It's Not a Doctor's Duty to Discuss Gun Safety With Patients

Greg A. Hood, MD

Disclosures

April 01, 2014

In This Article

Can Doctors Get Into Legal Trouble for Discussing Gun Safety?

Are there legal ramifications for physicians who instruct in firearm use (such as to store ammunition separately from firearms) should the physician's advice lead to a failure of response to a life-threatening or criminal act?

Firearms have the potential to be useful. Firearms are force equalizers, such as for the 88-year-old patient of mine who held off 3 twentysomething miscreants who intended to break into her house, rob her, and likely do her serious personal harm; or the more recent example of the 11-year-old girl who saved her brother from a cougar.[5]

The US Supreme Court ruled in 1981, and again in 2005,[6,7] that police do not have any constitutional duty to protect a person from harm, even when in possession of a court-issued protective order. Given these rulings and the public sentiment, supported by FBI data, that home invasions and other violent crimes are on the rise,[8] one may face the potential that advice contrary to preparedness for such a possibility could open oneself to potential liability.
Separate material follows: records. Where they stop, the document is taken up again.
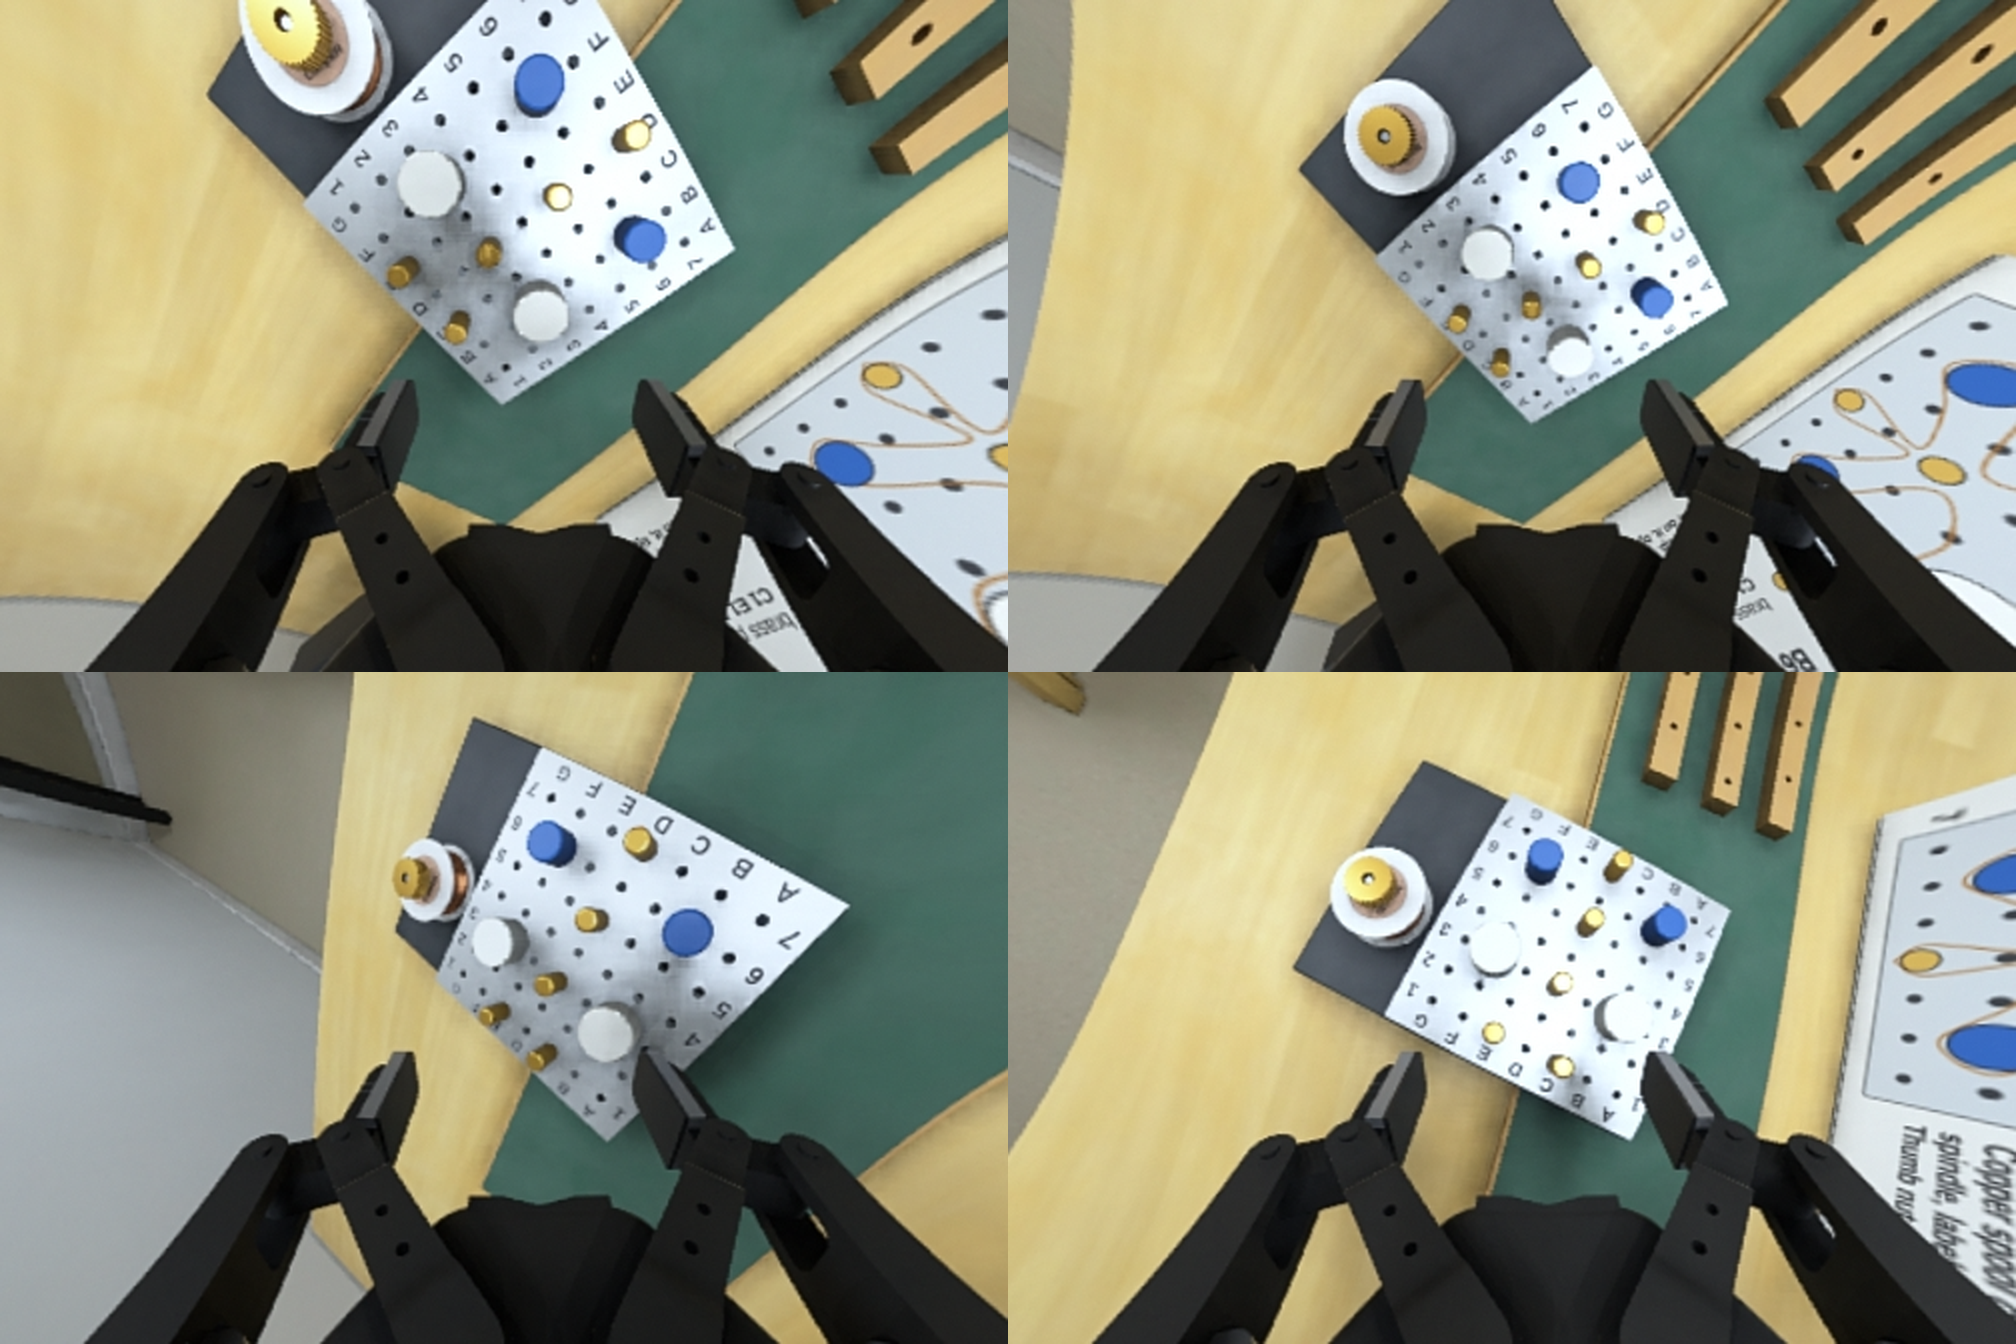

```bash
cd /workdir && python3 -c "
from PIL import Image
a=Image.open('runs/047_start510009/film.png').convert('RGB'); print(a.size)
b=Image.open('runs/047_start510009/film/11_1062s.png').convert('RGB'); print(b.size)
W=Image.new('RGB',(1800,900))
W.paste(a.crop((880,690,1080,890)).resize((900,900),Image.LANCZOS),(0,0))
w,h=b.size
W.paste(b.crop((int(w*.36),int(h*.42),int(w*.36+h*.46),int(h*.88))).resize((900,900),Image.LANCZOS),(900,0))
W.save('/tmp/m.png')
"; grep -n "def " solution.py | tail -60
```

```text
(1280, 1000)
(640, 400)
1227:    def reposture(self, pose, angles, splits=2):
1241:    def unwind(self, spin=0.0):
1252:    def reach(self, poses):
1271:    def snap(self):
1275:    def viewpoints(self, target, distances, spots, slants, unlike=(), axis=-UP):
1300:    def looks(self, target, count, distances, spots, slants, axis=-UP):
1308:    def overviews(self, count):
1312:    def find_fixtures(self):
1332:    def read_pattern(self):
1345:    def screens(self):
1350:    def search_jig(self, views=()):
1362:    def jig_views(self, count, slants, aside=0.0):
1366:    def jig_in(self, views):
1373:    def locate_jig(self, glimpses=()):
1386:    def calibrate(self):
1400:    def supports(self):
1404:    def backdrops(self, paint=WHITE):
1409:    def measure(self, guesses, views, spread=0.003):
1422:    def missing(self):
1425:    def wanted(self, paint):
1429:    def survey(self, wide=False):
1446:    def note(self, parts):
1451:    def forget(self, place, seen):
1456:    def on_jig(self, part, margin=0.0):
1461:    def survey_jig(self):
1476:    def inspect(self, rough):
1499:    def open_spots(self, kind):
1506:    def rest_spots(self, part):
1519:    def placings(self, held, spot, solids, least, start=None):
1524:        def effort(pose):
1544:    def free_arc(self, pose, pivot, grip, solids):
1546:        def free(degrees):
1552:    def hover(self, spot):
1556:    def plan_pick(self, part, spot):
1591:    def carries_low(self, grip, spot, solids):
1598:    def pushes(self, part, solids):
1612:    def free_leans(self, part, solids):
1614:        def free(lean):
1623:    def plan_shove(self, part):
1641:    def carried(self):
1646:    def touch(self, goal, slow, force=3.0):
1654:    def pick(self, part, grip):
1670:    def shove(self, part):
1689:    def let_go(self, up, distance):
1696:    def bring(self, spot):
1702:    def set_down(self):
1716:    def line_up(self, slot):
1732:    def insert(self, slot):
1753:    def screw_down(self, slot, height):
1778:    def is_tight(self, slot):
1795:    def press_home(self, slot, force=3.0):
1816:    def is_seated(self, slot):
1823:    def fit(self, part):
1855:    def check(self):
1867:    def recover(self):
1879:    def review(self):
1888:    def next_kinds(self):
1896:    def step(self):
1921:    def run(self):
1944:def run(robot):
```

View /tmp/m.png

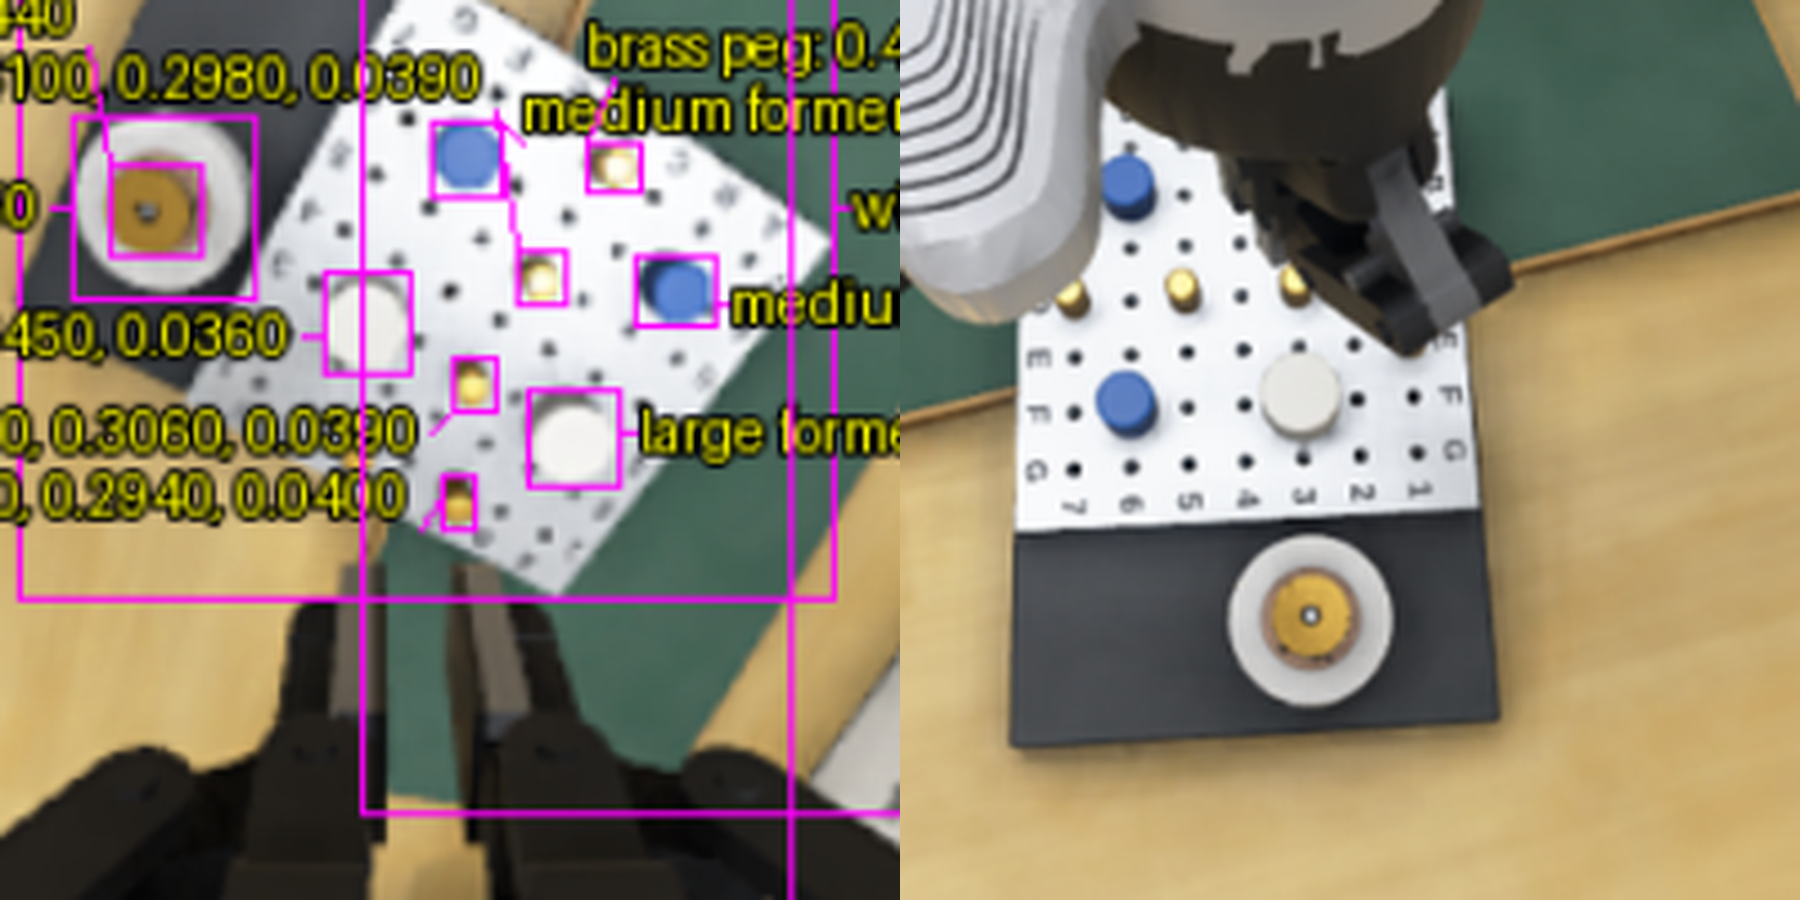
Last year, a physician colleague asked me whether physicians counseling about firearm ownership would constitute engaging in an area of counseling without certification or formal training (as residencies historically have not provided such training). The concern he raised was whether this would create a potential liability for the physician, in the event that harm befell a patient that might have been prevented had the patient not followed the physician's advice. He was concerned that some medical liability carriers would not acknowledge this advice delivery as being within the scope of training/practice.

The scenario he questioned was: A patient is told by his or her doctor to remove a firearm from the house or secure it so that it is not accessible. This patient does so and consequently has no firearm available at the time when the patient is then the victim of a home invasion.

The patient has time to call 911, but the police don't arrive until after the patient is raped, assaulted, or murdered. The survivor, or surviving family, then sues the physician on the grounds that the patient would have had the opportunity and means to defend himself/herself had the physician not directed the patient otherwise and that, consequently, liability for the consequences of the physician's words must be adjudicated.

I have discussed this with one medical liability carrier. Absent existing case law, their initial position was that the applicability of medical liability insurance in adjudicating the claim would depend on the wording of the suit. If the claimant files this against one's professional judgment, the medical liability insurance would, at least initially, participate in defense of the claim. Complete and continuous coverage throughout litigation, however, could not be assumed.

To this point, Dr. Paola wrote about the potential legal liability to which physicians who engage in this counseling may expose themselves.[9] In particular, he has posited that "plausible arguments can be made against the hypothetical physician engaged in firearm counseling as described. Conversely, physicians not engaging in discussions of gun safety face substantially lower liability risks."